Cuando dos gigantes chocan, el mundo tiembla. Pero cuando uno de ellos decide que su adversario es terrorista, que debe recuperar lo que —a su juicio— le fue arrebatado y despliega buques de guerra alrededor del Caribe, la geopolítica entra en una zona de riesgo donde la fuerza pretende sustituir a la razón.
En el cierre de 2025, la relación entre Estados Unidos y Venezuela ha alcanzado un punto de tensión que obligará a historiadores y diplomáticos a preguntarse si las lecciones del pasado fueron alguna vez aprendidas.
Desde Washington, el presidente Donald Trump ha lanzado una ofensiva de gran calado: designar al gobierno de Nicolás Maduro como “organización terrorista extranjera”, ordenar un bloqueo total a los petroleros sancionados que entran y salen de aguas venezolanas y exigir la devolución de “petróleo, tierras y activos” que, según su narrativa, fueron confiscados de manera ilegítima.
La argumentación oficial se presenta con tono categórico: cortar las fuentes de financiamiento del crimen organizado, frenar redes de narcotráfico y proteger la seguridad nacional estadounidense.
El bloqueo a los petroleros sancionados funciona como una señal política inequívoca.

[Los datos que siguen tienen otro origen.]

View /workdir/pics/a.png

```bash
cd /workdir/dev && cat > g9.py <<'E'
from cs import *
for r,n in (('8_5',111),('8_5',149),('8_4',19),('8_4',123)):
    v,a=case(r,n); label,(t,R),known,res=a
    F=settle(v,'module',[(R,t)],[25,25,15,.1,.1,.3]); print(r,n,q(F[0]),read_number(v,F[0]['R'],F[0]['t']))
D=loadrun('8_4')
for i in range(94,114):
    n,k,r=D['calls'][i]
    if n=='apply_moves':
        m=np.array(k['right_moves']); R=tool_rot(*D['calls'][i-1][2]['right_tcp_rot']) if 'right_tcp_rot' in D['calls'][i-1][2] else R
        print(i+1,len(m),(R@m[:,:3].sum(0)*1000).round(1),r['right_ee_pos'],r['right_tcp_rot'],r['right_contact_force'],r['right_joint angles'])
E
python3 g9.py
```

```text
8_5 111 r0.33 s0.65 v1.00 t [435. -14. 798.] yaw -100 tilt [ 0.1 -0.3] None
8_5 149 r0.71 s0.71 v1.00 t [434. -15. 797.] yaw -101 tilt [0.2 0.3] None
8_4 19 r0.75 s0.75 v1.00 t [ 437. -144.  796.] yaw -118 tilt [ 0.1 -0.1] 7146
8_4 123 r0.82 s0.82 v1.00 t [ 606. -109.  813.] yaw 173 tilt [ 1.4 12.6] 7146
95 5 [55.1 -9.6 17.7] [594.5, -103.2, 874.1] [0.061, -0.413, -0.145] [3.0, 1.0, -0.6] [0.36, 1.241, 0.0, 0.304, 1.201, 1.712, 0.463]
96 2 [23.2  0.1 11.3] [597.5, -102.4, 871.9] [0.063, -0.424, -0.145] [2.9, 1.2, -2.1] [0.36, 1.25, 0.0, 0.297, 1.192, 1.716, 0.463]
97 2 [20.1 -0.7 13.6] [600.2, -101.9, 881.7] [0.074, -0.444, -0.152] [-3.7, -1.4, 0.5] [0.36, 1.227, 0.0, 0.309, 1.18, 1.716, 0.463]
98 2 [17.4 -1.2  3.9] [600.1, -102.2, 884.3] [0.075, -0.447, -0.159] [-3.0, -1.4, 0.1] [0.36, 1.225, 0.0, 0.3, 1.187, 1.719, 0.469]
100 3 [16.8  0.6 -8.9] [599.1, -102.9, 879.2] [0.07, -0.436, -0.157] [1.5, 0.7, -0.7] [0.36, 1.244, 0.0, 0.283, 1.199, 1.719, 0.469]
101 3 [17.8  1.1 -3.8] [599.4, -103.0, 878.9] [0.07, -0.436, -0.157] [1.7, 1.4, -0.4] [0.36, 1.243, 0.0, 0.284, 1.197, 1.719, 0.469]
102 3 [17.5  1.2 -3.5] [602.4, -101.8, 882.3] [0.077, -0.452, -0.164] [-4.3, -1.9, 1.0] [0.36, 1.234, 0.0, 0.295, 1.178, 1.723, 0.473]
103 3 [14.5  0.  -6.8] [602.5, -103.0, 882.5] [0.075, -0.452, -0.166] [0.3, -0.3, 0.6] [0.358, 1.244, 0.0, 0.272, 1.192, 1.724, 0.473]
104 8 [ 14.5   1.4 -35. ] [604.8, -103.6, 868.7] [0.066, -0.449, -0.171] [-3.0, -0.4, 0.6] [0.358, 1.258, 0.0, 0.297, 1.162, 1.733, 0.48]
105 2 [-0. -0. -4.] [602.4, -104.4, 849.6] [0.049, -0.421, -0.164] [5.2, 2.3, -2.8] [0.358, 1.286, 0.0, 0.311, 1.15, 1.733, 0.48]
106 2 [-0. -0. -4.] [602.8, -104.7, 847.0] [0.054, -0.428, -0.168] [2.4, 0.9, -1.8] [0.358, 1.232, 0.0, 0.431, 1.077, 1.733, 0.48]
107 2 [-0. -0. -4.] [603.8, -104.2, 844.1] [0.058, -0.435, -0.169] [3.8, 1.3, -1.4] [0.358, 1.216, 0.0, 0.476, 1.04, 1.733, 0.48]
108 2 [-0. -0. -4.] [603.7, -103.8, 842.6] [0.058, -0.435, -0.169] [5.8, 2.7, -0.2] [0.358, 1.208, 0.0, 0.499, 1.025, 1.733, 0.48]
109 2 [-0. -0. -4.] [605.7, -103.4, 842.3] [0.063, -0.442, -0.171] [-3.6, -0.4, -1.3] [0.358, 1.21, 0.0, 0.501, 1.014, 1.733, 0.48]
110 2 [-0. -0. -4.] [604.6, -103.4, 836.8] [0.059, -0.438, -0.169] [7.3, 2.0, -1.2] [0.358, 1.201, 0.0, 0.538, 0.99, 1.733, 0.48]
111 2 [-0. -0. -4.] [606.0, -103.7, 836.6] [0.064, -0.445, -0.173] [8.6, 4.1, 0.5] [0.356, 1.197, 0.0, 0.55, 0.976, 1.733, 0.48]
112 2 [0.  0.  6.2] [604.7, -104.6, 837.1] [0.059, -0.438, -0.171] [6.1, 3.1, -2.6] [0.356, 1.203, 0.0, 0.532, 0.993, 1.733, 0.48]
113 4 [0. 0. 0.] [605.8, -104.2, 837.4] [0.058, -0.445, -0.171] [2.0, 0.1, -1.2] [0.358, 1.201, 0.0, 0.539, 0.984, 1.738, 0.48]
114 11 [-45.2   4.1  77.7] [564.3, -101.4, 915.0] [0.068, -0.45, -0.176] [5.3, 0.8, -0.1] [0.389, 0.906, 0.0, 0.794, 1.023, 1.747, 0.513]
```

Washington ha optado por asfixiar la principal arteria económica de Venezuela. El petróleo constituye la base material del Estado venezolano y su restricción tiene efectos que rebasan las fronteras nacionales. Afecta alianzas regionales, altera flujos energéticos y envía un mensaje a otros países productores que observan con inquietud la capacidad de Estados Unidos para imponer sanciones con alcance extraterritorial.
Desde Caracas, la respuesta ha sido igualmente enfática. Nicolás Maduro ha llevado su queja a la Organización de las Naciones Unidas, instancia que durante años descalificó por considerarla instrumento de los intereses occidentales. Hoy, esa misma tribuna es invocada como garante del derecho internacional, de la soberanía de los Estados y del principio de no intervención. El discurso oficial venezolano describe el bloqueo como un acto de agresión económica que amenaza la estabilidad regional.
En el centro del conflicto se encuentran intereses estratégicos y cálculos políticos. Para Trump, la presión sobre Venezuela se inserta en una lógica de demostración de fuerza y de cohesión interna en un contexto de polarización doméstica. Para Maduro, la confrontación externa fortalece un relato de resistencia que permite cerrar filas frente a una sociedad profundamente fracturada y cansada de una crisis prolongada.
Las consecuencias potenciales son múltiples. Existe el riesgo de una escalada militar provocada por incidentes en aguas internacionales o por errores de cálculo en una zona altamente militarizada. También se observan impactos directos en los mercados energéticos, con alzas en el precio del crudo y nerviosismo entre los actores del sector. A ello se suma la dimensión jurídica, donde Venezuela busca internacionalizar el conflicto y Estados Unidos reafirma su capacidad de acción unilateral.
En medio de esta disputa quedan los ciudadanos venezolanos, atrapados entre sanciones, discursos patrióticos y una crisis humanitaria persistente. El endurecimiento del cerco económico amenaza con profundizar la escasez, acelerar la migración y aumentar la tensión social.
La historia demuestra que cuando el poder se ejerce como imposición y la soberanía se reduce a consigna, el orden internacional se debilita. Las confrontaciones de este tipo rara vez producen vencedores claros. Dejan, en cambio, heridas duraderas y un precedente peligroso para un mundo que parece habituarse a la normalización del conflicto como instrumento de política exterior.
Tiempo al tiempo.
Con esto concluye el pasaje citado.